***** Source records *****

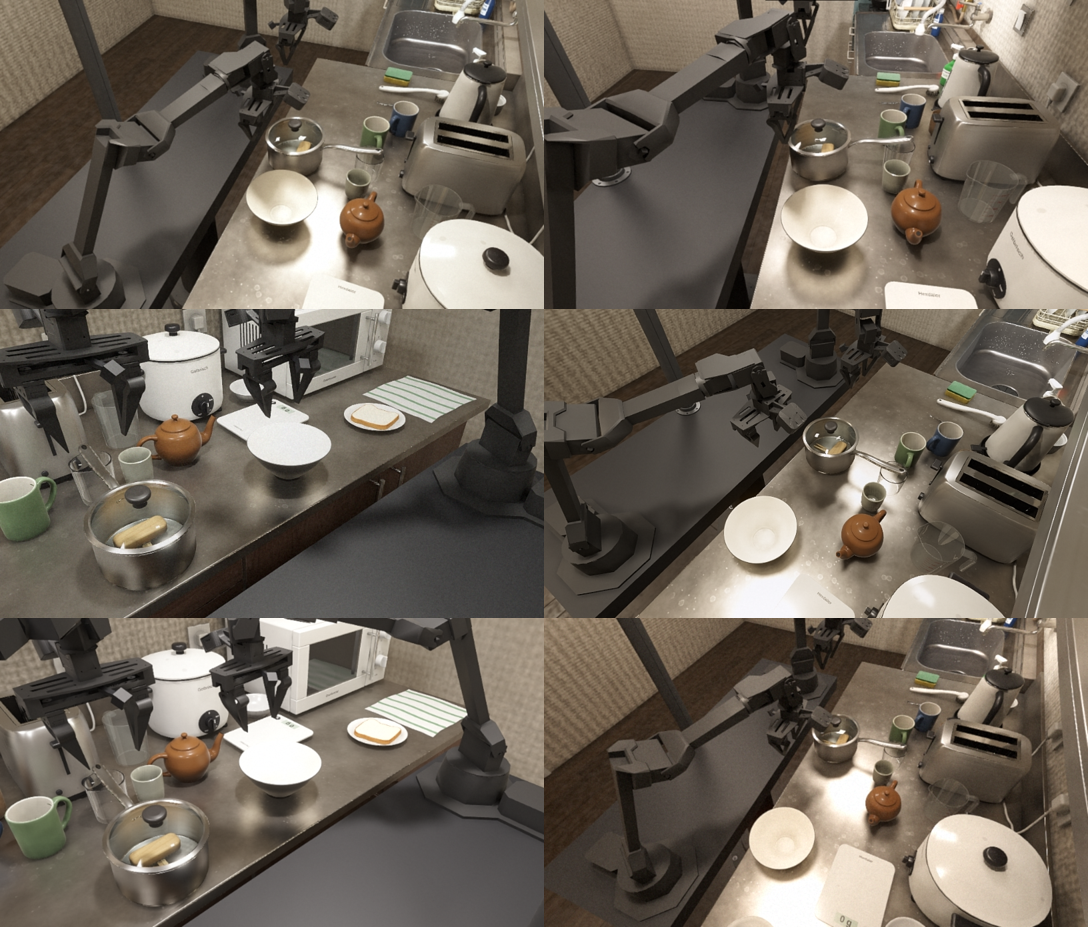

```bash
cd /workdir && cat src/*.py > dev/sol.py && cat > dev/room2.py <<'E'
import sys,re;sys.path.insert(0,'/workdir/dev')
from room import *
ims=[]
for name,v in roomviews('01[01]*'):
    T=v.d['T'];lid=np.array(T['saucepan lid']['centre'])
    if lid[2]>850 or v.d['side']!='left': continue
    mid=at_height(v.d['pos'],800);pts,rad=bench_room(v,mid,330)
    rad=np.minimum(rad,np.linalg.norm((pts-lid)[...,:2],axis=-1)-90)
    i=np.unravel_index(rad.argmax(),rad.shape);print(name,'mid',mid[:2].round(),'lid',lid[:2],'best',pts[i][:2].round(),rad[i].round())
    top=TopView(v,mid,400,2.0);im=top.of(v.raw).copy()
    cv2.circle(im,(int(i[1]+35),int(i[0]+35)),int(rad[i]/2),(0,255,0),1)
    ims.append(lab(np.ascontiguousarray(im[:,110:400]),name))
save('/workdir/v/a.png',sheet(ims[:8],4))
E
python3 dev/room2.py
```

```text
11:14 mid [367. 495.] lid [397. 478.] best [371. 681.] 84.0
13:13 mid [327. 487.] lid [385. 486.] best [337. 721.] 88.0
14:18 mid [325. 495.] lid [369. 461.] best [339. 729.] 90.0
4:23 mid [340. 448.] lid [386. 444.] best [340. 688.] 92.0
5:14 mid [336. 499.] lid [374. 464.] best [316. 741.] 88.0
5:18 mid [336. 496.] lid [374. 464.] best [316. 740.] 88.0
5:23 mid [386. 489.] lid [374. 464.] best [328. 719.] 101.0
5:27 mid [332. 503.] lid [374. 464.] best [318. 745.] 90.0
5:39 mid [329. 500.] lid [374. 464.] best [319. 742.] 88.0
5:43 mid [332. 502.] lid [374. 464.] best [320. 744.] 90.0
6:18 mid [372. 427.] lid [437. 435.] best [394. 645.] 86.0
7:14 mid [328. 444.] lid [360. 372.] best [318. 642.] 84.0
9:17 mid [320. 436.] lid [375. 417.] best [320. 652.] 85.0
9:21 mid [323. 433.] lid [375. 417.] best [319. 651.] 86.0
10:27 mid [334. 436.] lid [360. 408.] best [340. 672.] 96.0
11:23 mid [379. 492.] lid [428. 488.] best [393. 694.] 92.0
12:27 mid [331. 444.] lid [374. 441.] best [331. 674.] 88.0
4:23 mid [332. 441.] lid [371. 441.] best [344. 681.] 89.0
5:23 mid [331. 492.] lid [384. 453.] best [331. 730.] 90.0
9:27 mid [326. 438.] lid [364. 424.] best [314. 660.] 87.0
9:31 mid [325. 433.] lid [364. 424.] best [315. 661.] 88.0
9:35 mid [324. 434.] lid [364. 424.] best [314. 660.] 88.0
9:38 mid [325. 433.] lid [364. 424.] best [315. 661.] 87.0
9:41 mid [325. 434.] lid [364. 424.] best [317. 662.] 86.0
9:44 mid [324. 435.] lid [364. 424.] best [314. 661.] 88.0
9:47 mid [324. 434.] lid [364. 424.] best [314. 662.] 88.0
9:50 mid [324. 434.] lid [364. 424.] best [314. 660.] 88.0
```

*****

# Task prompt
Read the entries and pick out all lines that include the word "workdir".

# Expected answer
cd /workdir && cat src/*.py > dev/sol.py && cat > dev/room2.py <<'E'
import sys,re;sys.path.insert(0,'/workdir/dev')
save('/workdir/v/a.png',sheet(ims[:8],4))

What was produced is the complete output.